The paper "A topological classifier to characterize brain states: When shape matters more than variance" (2303.04231) introduces a novel approach to data classification using Topological Data Analysis (TDA), diverging from traditional machine learning paradigms. Instead of focusing on the variance within datasets, the proposed TDA-based classifier leverages the shape and structure of point clouds in high-dimensional spaces. This technique is applied to electroencephalographic (EEG) data recorded during a decision-making experiment involving social pressure-induced motivational states.

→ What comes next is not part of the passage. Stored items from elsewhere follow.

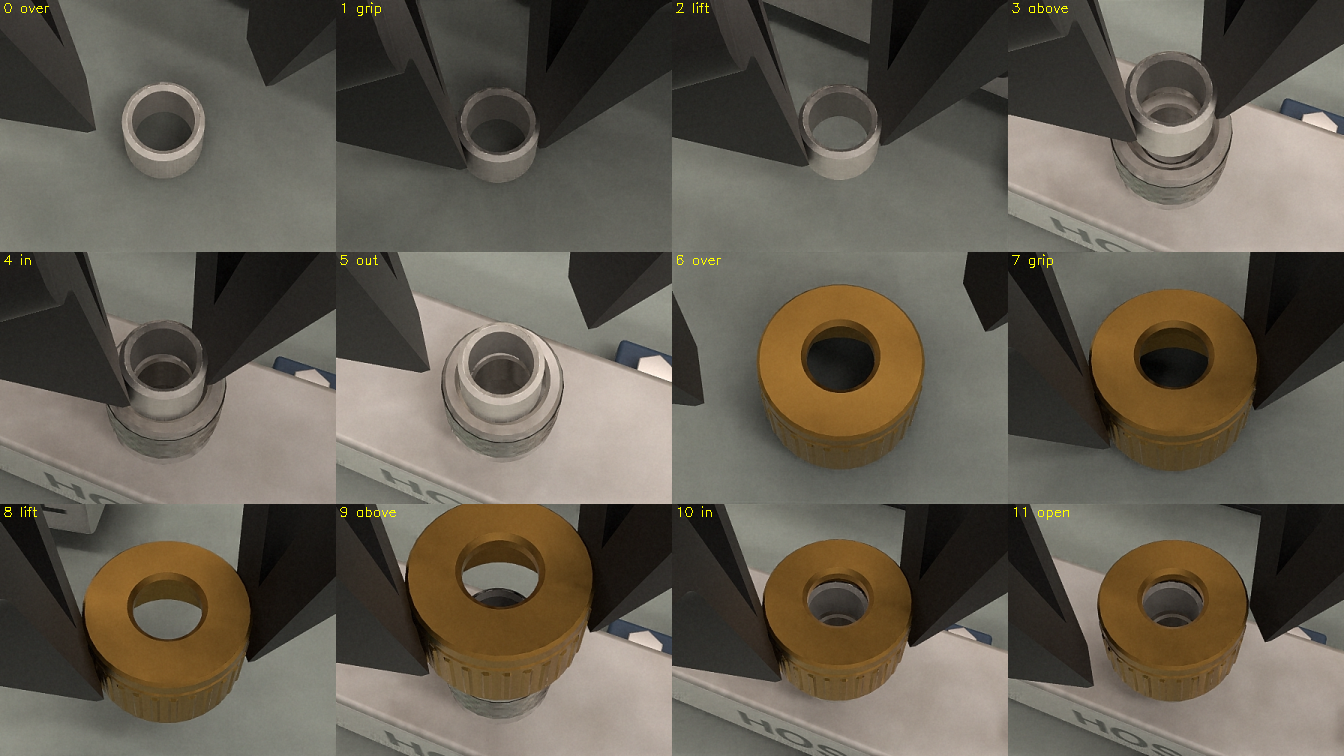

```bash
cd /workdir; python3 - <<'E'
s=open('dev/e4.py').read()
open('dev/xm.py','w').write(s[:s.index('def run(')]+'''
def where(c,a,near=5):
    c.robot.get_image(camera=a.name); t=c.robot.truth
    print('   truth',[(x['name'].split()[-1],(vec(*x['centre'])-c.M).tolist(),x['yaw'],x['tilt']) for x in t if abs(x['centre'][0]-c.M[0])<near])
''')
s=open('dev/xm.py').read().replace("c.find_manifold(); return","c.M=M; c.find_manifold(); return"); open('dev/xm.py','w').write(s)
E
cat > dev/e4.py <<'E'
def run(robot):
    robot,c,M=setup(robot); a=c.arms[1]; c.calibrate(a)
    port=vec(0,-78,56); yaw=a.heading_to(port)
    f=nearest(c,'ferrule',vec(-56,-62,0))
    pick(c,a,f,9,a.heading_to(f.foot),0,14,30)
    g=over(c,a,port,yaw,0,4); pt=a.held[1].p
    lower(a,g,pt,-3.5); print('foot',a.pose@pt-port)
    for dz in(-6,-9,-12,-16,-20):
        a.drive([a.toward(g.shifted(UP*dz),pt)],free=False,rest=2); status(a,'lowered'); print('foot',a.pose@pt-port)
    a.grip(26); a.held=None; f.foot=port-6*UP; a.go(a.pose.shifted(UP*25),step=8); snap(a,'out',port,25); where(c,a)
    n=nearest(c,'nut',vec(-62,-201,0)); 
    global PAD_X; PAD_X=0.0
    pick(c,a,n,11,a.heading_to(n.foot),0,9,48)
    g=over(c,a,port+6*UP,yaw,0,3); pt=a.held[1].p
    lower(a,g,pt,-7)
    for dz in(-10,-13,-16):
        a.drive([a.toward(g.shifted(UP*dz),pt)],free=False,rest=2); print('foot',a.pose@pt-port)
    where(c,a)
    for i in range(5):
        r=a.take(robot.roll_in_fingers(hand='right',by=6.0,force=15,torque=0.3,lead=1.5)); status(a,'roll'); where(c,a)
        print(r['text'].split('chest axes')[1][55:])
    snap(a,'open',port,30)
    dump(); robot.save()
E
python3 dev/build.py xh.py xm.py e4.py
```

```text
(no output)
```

Persistence Summaries and Classifier Design

TDA, particularly persistent homology, provides a framework for capturing the topological features of datasets, such as connectivity and cycles, at various resolution scales. The classifier operates by evaluating changes in topological metrics, using persistence diagrams and landscapes as primary tools. These diagrams are transformed into persistence silhouettes, which serve as summaries for assessing the shape of class-specific data clouds.

The classifier's unique methodology involves comparing the persistence silhouettes of different classes and calculating distances between them. When a new data point is added to a class, minimal changes in topological descriptors indicate correct classification, whereas notable changes suggest misclassification.

Figure 1: Persistence landscape obtained from a persistence diagram by means of 45-degree rotation and rescaling.

Figure 2: Tent function for a birth parameter $b$ and a death parameter $d$.

Experimental Setup with EEG Data

The classification task utilized high-dimensional EEG recordings from eleven participants engaged in a decision-making task affected by social pressure. The signals were processed to explore the motivational impact of three conditions: solo, easy, and hard, each corresponding to varying levels of social pressure. Data preprocessing involved filtering the EEG signals into typical frequency bands ($\alpha$, $\beta$, $\gamma$) and performing a dimensionality reduction using methods like PCA and RFE.

Figure 3: Silhouettes from persistence diagrams in dimension zero for each motivational state for each frequency band and unfiltered dataset.

Figure 4: Pre-processing schematic showing data filtering and classification setup.

Results: Influence of Dimensionality Reduction and Frequency Bands

The study assessed classification accuracies across source and electrode spaces, employing different dimensionality reduction techniques. It was found that TDA classifier performance peaked within reduced dimensionality spaces, particularly in the $\gamma$ frequency band, revealing the classifier's sensitivity to shape rather than variance.

Figure 5: Accuracies of the topological classifier on source space by frequency band without dimensionality reduction for selected participants.

Figure 6: Comparison of baseline accuracies with those obtained after dimensionality reduction via PCA and RFE for participants.

Discussion

The novel TDA-based classifier provides comparable accuracies to conventional methods like nearest neighbor classification (1-NN). However, its reliance on shape characteristics rather than explained variance highlights a critical difference in approach. While 1-NN classifiers exhibit improved performance with increased variance explanation, TDA classifiers prioritize intrinsic data shape, which stabilizes at a specific dimension.

This behavior suggests potential applications where interpretability and data structure insights are crucial, such as understanding neural states during complex cognitive tasks. The findings reinforce the effectiveness of TDA in capturing topological features relevant for classification, particularly in high-dimensional biological data.

Conclusion

The study presents a promising avenue for data classification using topological analyses, advancing both theoretical understanding and practical application in neuroscience. The TDA classifier's focus on shape over variance offers insights into data structure that traditional methods may overlook, opening possibilities for more interpretable AI systems in sensitive applications. Further research could explore expanding the classifier's applicability across varied datasets and refining its robustness in different domains.